Essays on mathematics and art as visual expression. Mathematical forms rendered visually can give aesthetic pleasure; certain works of art--Max Bill's Moebius band sculpture, for example--can seem to be mathematics made visible. This collection of essays by artists and mathematicians continues the discussion of the connections between art and mathematics begun in the widely read first volume of The Visual Mind in 1993. Mathematicians throughout history have created shapes, forms, and relationships, and some of these can be expressed visually. Computer technology allows us to visualize mathematical forms and relationships in new detail using, among other techniques, 3D modeling and animation. The Visual Mind proposes to compare the visual ideas of artists and mathematicians--not to collect abstract thoughts on a general theme, but to allow one point of view to encounter another.
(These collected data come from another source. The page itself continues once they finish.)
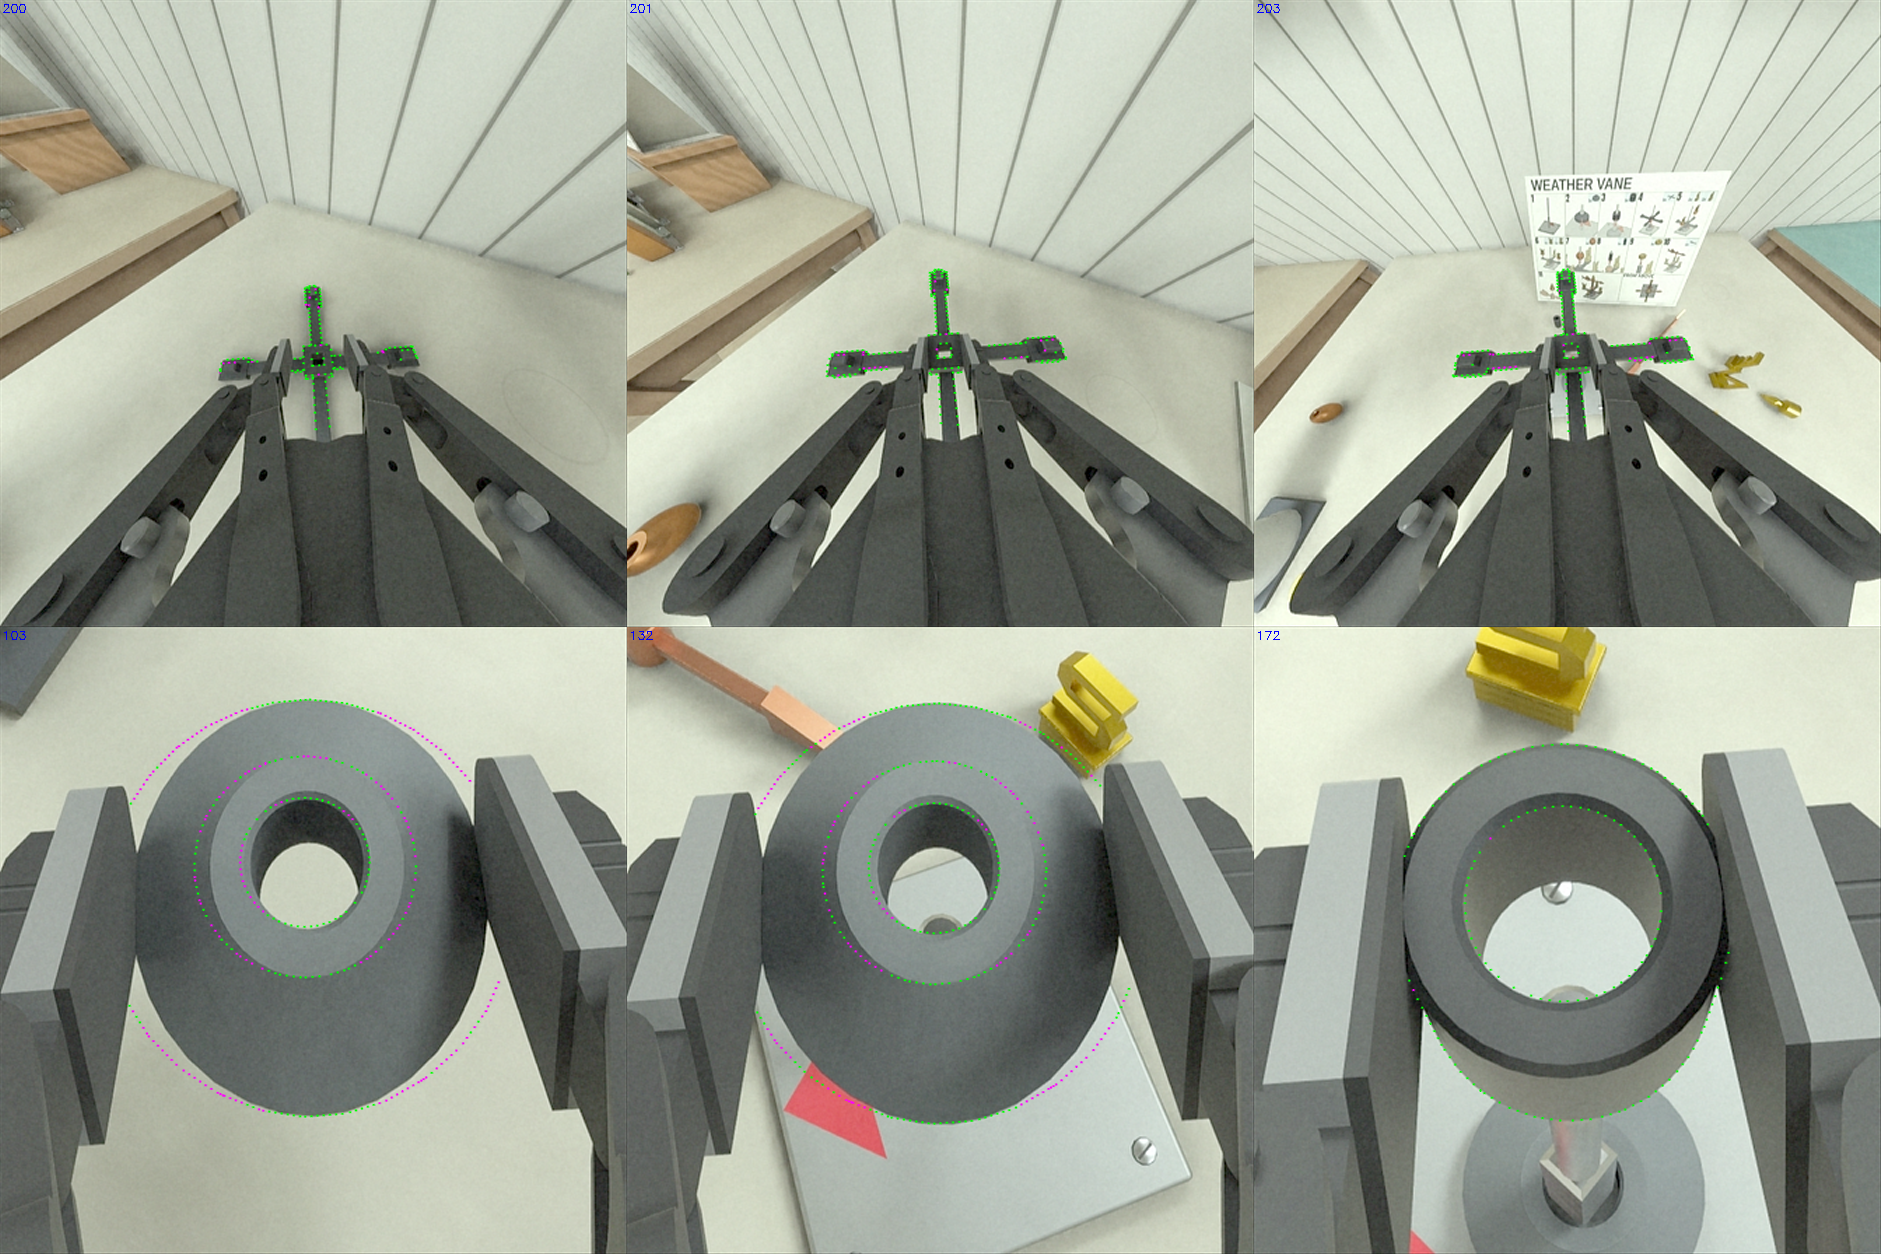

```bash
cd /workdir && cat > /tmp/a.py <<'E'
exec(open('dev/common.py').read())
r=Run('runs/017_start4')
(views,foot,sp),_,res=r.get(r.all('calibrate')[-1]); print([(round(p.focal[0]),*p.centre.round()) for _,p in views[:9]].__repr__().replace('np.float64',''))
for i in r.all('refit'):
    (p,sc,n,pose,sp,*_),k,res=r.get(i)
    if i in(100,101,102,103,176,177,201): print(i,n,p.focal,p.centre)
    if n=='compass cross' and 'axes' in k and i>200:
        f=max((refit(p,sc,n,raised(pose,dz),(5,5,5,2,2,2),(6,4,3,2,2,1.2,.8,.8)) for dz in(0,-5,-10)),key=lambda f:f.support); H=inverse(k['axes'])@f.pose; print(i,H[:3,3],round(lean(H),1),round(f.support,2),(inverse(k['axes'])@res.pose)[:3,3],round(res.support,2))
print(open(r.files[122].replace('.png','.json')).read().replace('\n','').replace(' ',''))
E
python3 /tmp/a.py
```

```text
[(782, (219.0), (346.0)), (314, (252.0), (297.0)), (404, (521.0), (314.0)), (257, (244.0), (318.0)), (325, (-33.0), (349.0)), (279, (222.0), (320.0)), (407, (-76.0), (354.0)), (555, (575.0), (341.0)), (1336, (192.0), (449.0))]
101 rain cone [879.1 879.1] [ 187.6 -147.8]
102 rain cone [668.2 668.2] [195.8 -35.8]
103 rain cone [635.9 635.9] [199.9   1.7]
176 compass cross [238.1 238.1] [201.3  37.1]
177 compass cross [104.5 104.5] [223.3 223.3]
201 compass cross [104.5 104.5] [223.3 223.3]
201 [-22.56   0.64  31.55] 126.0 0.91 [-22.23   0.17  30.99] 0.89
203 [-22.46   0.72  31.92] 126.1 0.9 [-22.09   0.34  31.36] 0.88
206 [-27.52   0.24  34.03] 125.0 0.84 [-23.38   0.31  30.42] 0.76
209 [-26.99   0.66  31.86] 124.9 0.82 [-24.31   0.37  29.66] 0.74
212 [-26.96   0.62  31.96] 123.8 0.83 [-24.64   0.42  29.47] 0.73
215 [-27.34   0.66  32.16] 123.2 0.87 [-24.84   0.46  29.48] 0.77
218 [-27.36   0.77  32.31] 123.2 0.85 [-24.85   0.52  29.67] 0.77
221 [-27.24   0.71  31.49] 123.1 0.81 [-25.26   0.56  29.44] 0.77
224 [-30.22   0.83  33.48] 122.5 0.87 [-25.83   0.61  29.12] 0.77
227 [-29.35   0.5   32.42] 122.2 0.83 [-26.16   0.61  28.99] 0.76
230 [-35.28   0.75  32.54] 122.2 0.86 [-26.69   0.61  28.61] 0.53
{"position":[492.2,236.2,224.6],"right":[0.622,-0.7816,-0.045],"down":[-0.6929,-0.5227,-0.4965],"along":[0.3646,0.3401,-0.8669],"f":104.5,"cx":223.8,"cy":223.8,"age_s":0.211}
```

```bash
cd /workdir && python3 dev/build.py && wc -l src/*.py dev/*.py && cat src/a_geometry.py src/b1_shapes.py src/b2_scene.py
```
The contributors, who include art historian Linda Dalrymple Henderson and filmmaker Peter Greenaway, examine mathematics and aesthetics; geometry and art; mathematics and art; geometry, computer graphics, and art; and visualization and cinema. They discuss such topics as aesthetics for computers, the Guggenheim Museum in Bilbao, cubism and relativity in twentieth-century art, the aesthetic value of optimal geometry, and mathematics and cinema.

Customer Reviews

1 rating

A Feast for the Eye, Mind and Spirit

This splendid book is a feast for the eye, mind, and spirit. It is a sequel to the 1993 book, The Visual Mind: Art and Mathematics, also edited by Michelle Emmer, an Italian professor of mathematics. It uses visual examples and thoughtful essays to explore the intersection of the disciplines of mathematics and art. Here are some highlights of this fascinating collection: There are several articles on mathematically-themed sculptures that display unusual concavities, knots, interlacements, and Mobius-style twists, with detailed analyses by their creators. There is an essay relating Picasso's cubism to Einstein's Theory of Relativity; another uses computer simulation to generate approximations of Paul Klee's art; a third illustrates explains the importance of circle packings in Japanese art and culture. There is a beautifully- photographed description of architect Frank Gehry's computer-assisted development of models for the Guggenheim Museum in Bilbao, Spain. Also outstanding are essays on the depiction of mathematics and mathematicians in relatively recent movies and another on the role of beauty in the evolution of mathematical proofs. My one complaint is that these articles are very uneven in terms of overall quality and accessibility by non-mathematicians; some are scholarly papers that require the knowledge of college-level mathematics. This book is excellent; however Emmer's first book, mentioned above, is even better. It's out of print but well worth searching for.